Позднее «эпоха» уступит место власти, партии и прочим конструктам верховного авторитета.

Отказавшись от фантастики и волшебства сказки, высмеяв мистицизм и идеализм, отринув жанры, в которых проявлялись человеческое воображение, фантазия, формирующийся корпус советских литературных текстов, в том числе драматических, создает, по сути, новый исторический вымысел, но вымысел, маскирующийся под документ, выдающий себя за «реально бывшее»[440].

Трагическая, мучительная, наполненная человеческими жертвами и страданиями, потерями и сомнениями, но и энтузиазмом и верой, реальная история становления государства нового типа к середине 1930-х обратится в советский Эдем, возникший из туманных, смазанных событий.

«За категорией времени тянутся другие проблемы — история и ее осмысление, историческая и родовая память, соотношение мира живых и мира мертвых (это имеет прямое отношение к вопросу о движении времени) и целый комплекс других сюжетов, вплоть до коренного вопроса всякого гуманитарного знания — что есть человек в той или иной системе социальных и культурных институтов, как мыслятся человек и его природа и как он сам себя мыслит»[441].

К концу 1920-х годов течение времени заметно замедляется[442]. А еще позже, с середины 1930-х, время зависает, будто останавливаясь: начинается отсчет «золотого века» советской мифологии. Утверждаются атрибуты «абсолютного времени» социализма: бой часов на Спасской башне, шалаш в Разливе, мавзолей Ленина, Вечный огонь[443].

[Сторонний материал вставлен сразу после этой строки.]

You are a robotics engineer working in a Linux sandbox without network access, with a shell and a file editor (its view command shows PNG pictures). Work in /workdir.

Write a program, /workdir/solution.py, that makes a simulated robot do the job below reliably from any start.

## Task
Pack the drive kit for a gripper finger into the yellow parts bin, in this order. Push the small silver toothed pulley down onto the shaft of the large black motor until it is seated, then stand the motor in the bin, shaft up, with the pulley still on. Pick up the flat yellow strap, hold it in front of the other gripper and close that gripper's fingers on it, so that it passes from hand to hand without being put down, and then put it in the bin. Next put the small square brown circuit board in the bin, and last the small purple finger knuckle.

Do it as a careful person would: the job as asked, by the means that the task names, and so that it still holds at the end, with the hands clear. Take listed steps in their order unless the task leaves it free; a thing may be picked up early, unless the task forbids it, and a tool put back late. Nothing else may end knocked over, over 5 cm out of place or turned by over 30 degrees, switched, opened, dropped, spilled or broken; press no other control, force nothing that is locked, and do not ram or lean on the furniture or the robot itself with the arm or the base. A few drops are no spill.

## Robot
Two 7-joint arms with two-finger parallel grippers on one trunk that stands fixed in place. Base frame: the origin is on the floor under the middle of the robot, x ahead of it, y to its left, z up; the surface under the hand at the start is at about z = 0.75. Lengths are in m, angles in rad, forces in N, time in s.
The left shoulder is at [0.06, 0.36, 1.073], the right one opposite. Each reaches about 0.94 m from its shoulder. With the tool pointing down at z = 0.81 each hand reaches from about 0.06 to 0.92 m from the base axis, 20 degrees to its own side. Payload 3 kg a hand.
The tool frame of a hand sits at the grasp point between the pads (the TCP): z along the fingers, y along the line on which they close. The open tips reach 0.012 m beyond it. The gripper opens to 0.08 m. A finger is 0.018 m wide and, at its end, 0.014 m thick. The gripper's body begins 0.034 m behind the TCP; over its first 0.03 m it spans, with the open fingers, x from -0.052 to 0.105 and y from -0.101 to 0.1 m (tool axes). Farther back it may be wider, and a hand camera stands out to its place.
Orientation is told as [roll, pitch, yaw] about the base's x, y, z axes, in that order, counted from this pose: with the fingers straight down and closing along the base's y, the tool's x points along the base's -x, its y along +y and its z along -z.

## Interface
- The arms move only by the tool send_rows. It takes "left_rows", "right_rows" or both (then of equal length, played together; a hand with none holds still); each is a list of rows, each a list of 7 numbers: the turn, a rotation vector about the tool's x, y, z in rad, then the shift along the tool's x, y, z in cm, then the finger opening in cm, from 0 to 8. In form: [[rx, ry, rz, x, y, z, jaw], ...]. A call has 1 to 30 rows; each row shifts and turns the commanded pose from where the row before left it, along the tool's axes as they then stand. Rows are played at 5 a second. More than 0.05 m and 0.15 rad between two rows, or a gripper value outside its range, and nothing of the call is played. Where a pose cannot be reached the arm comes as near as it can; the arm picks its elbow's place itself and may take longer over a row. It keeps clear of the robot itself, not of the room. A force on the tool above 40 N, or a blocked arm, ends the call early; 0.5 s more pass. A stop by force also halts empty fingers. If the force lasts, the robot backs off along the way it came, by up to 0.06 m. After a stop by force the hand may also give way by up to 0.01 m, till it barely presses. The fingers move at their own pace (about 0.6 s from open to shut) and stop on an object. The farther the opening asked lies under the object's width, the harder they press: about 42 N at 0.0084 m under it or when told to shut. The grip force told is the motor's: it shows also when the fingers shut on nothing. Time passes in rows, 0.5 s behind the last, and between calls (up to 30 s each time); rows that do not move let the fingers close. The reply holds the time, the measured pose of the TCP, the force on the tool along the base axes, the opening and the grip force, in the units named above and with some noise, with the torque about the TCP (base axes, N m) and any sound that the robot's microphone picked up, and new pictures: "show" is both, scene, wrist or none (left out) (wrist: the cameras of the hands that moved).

{415} Течение жизни остановлено, она не меняется, а пребывает. В советской стране всегда светит солнце, всегда бьют кремлевские куранты.

Истории больше нет.

{417} Предварительные итоги

Всякое завершение, всякий конец <…> условен, поверхностен и чаще всего определяется внешними причинами, а не внутренней завершенностью и исчерпанностью самого объекта. Такой условный характер носит окончание научной работы…

П. Н. Медведев [Бахтин]. «Формальный метод в литературоведении»


Вслед за пропповской «Морфологией волшебной сказки» мы попытались описать морфологию складывающейся сказки советской.

Важнейшей методологической идеей, организующей книгу, стала для автора гадамеровская мысль о том, что движения интерпретации не только углубляют понимание прошлого, но и изменяют оценку историками обстоятельств настоящего.

«Как бог Гермес, историк должен на свой страх и риск спускаться с горы Олимп и отправляться в отдаленные страны, чтобы там сродниться с чуждыми ему обычаями. Но для Гадамера обратный подъем, возможно, даже более важен, так как вернувшись домой, историк обнаруживает себя не только более осведомленным, но и по-новому понимающим историческую природу своего собственного занятия». Это «… слияние горизонтов само производит трансформацию понимания, так как размещает прошлое в другом контексте»[444].

Описание этой «трансформации понимания» стало одной из задач книги.

Рабочая гипотеза автора состояла в том, что полузабытые пьесы (даже если они «неталантливы», схематичны) должны рассказывать о времени более объемно, нежели те, которые органично вписались в управляемый репертуар советского театра, давать иную картину эпохи, нежели та, с которой историки литературы и театра работали ранее. То есть между теми историями, которые рассказаны в канонических советских {418} пьесах, и теми, что остались в относительной безвестности, должен быть ощутим некий «зазор», смысловой сдвиг.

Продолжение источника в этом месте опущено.